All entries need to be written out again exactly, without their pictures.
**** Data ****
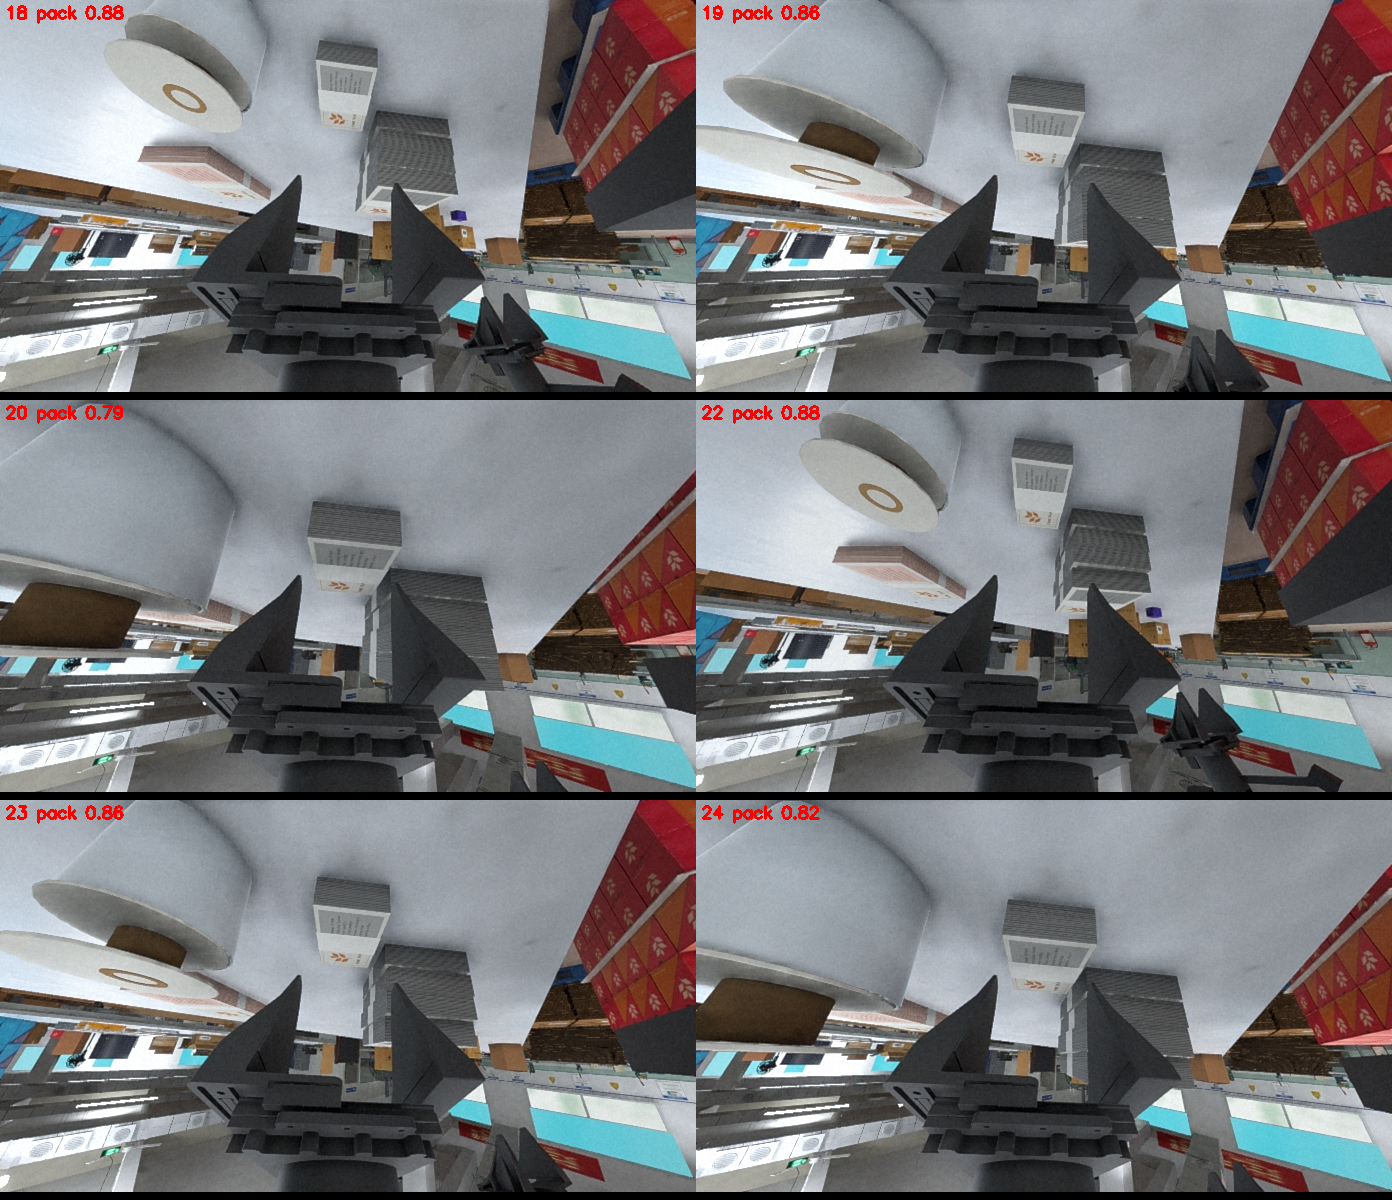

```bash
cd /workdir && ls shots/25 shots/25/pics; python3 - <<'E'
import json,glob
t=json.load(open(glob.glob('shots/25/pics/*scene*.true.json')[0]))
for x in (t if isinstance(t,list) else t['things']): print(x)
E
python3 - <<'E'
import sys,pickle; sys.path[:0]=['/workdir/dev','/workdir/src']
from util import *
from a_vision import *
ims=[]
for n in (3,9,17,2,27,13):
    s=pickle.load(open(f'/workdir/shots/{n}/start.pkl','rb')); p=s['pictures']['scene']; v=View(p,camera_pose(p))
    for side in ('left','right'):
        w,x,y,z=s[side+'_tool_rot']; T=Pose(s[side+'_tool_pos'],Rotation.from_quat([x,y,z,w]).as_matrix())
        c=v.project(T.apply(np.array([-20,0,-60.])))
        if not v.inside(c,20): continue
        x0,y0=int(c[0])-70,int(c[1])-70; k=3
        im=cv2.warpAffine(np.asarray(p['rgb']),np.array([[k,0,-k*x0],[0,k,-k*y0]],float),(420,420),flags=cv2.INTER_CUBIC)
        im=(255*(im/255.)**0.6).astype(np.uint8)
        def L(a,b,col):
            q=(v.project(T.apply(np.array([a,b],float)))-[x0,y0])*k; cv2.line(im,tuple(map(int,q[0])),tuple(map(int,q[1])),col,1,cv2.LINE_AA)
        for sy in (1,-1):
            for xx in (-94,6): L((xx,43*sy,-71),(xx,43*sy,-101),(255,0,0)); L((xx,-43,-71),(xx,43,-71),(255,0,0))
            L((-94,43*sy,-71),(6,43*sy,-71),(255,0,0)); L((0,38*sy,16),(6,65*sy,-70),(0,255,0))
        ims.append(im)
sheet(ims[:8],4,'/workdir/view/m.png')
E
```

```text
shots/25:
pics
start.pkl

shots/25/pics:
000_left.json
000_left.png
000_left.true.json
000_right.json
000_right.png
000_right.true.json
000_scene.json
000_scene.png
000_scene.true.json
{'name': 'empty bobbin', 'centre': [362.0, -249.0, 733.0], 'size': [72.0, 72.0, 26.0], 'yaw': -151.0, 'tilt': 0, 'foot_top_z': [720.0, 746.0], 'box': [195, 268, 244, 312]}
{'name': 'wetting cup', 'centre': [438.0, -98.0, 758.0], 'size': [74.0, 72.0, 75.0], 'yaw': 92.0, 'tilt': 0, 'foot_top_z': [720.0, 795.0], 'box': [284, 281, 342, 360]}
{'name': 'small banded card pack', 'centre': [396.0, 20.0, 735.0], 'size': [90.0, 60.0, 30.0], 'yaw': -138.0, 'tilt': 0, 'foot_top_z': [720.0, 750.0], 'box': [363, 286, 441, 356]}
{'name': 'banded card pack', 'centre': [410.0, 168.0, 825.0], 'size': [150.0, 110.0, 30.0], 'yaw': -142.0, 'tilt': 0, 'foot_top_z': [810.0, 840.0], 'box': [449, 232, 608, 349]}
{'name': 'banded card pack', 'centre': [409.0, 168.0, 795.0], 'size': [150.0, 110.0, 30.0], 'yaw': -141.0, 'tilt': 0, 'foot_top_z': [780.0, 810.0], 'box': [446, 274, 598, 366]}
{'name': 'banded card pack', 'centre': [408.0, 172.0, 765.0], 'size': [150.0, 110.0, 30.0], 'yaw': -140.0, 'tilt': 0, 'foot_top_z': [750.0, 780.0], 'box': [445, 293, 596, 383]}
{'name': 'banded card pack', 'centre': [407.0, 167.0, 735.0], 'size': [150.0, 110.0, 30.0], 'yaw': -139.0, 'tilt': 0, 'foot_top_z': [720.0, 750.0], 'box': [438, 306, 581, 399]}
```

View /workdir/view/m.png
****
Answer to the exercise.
```bash
cd /workdir && ls shots/25 shots/25/pics; python3 - <<'E'
import json,glob
t=json.load(open(glob.glob('shots/25/pics/*scene*.true.json')[0]))
for x in (t if isinstance(t,list) else t['things']): print(x)
E
python3 - <<'E'
import sys,pickle; sys.path[:0]=['/workdir/dev','/workdir/src']
from util import *
from a_vision import *
ims=[]
for n in (3,9,17,2,27,13):
    s=pickle.load(open(f'/workdir/shots/{n}/start.pkl','rb')); p=s['pictures']['scene']; v=View(p,camera_pose(p))
    for side in ('left','right'):
        w,x,y,z=s[side+'_tool_rot']; T=Pose(s[side+'_tool_pos'],Rotation.from_quat([x,y,z,w]).as_matrix())
        c=v.project(T.apply(np.array([-20,0,-60.])))
        if not v.inside(c,20): continue
        x0,y0=int(c[0])-70,int(c[1])-70; k=3
        im=cv2.warpAffine(np.asarray(p['rgb']),np.array([[k,0,-k*x0],[0,k,-k*y0]],float),(420,420),flags=cv2.INTER_CUBIC)
        im=(255*(im/255.)**0.6).astype(np.uint8)
        def L(a,b,col):
            q=(v.project(T.apply(np.array([a,b],float)))-[x0,y0])*k; cv2.line(im,tuple(map(int,q[0])),tuple(map(int,q[1])),col,1,cv2.LINE_AA)
        for sy in (1,-1):
            for xx in (-94,6): L((xx,43*sy,-71),(xx,43*sy,-101),(255,0,0)); L((xx,-43,-71),(xx,43,-71),(255,0,0))
            L((-94,43*sy,-71),(6,43*sy,-71),(255,0,0)); L((0,38*sy,16),(6,65*sy,-70),(0,255,0))
        ims.append(im)
sheet(ims[:8],4,'/workdir/view/m.png')
E
```

```text
shots/25:
pics
start.pkl

shots/25/pics:
000_left.json
000_left.png
000_left.true.json
000_right.json
000_right.png
000_right.true.json
000_scene.json
000_scene.png
000_scene.true.json
{'name': 'empty bobbin', 'centre': [362.0, -249.0, 733.0], 'size': [72.0, 72.0, 26.0], 'yaw': -151.0, 'tilt': 0, 'foot_top_z': [720.0, 746.0], 'box': [195, 268, 244, 312]}
{'name': 'wetting cup', 'centre': [438.0, -98.0, 758.0], 'size': [74.0, 72.0, 75.0], 'yaw': 92.0, 'tilt': 0, 'foot_top_z': [720.0, 795.0], 'box': [284, 281, 342, 360]}
{'name': 'small banded card pack', 'centre': [396.0, 20.0, 735.0], 'size': [90.0, 60.0, 30.0], 'yaw': -138.0, 'tilt': 0, 'foot_top_z': [720.0, 750.0], 'box': [363, 286, 441, 356]}
{'name': 'banded card pack', 'centre': [410.0, 168.0, 825.0], 'size': [150.0, 110.0, 30.0], 'yaw': -142.0, 'tilt': 0, 'foot_top_z': [810.0, 840.0], 'box': [449, 232, 608, 349]}
{'name': 'banded card pack', 'centre': [409.0, 168.0, 795.0], 'size': [150.0, 110.0, 30.0], 'yaw': -141.0, 'tilt': 0, 'foot_top_z': [780.0, 810.0], 'box': [446, 274, 598, 366]}
{'name': 'banded card pack', 'centre': [408.0, 172.0, 765.0], 'size': [150.0, 110.0, 30.0], 'yaw': -140.0, 'tilt': 0, 'foot_top_z': [750.0, 780.0], 'box': [445, 293, 596, 383]}
{'name': 'banded card pack', 'centre': [407.0, 167.0, 735.0], 'size': [150.0, 110.0, 30.0], 'yaw': -139.0, 'tilt': 0, 'foot_top_z': [720.0, 750.0], 'box': [438, 306, 581, 399]}
```

View /workdir/view/m.png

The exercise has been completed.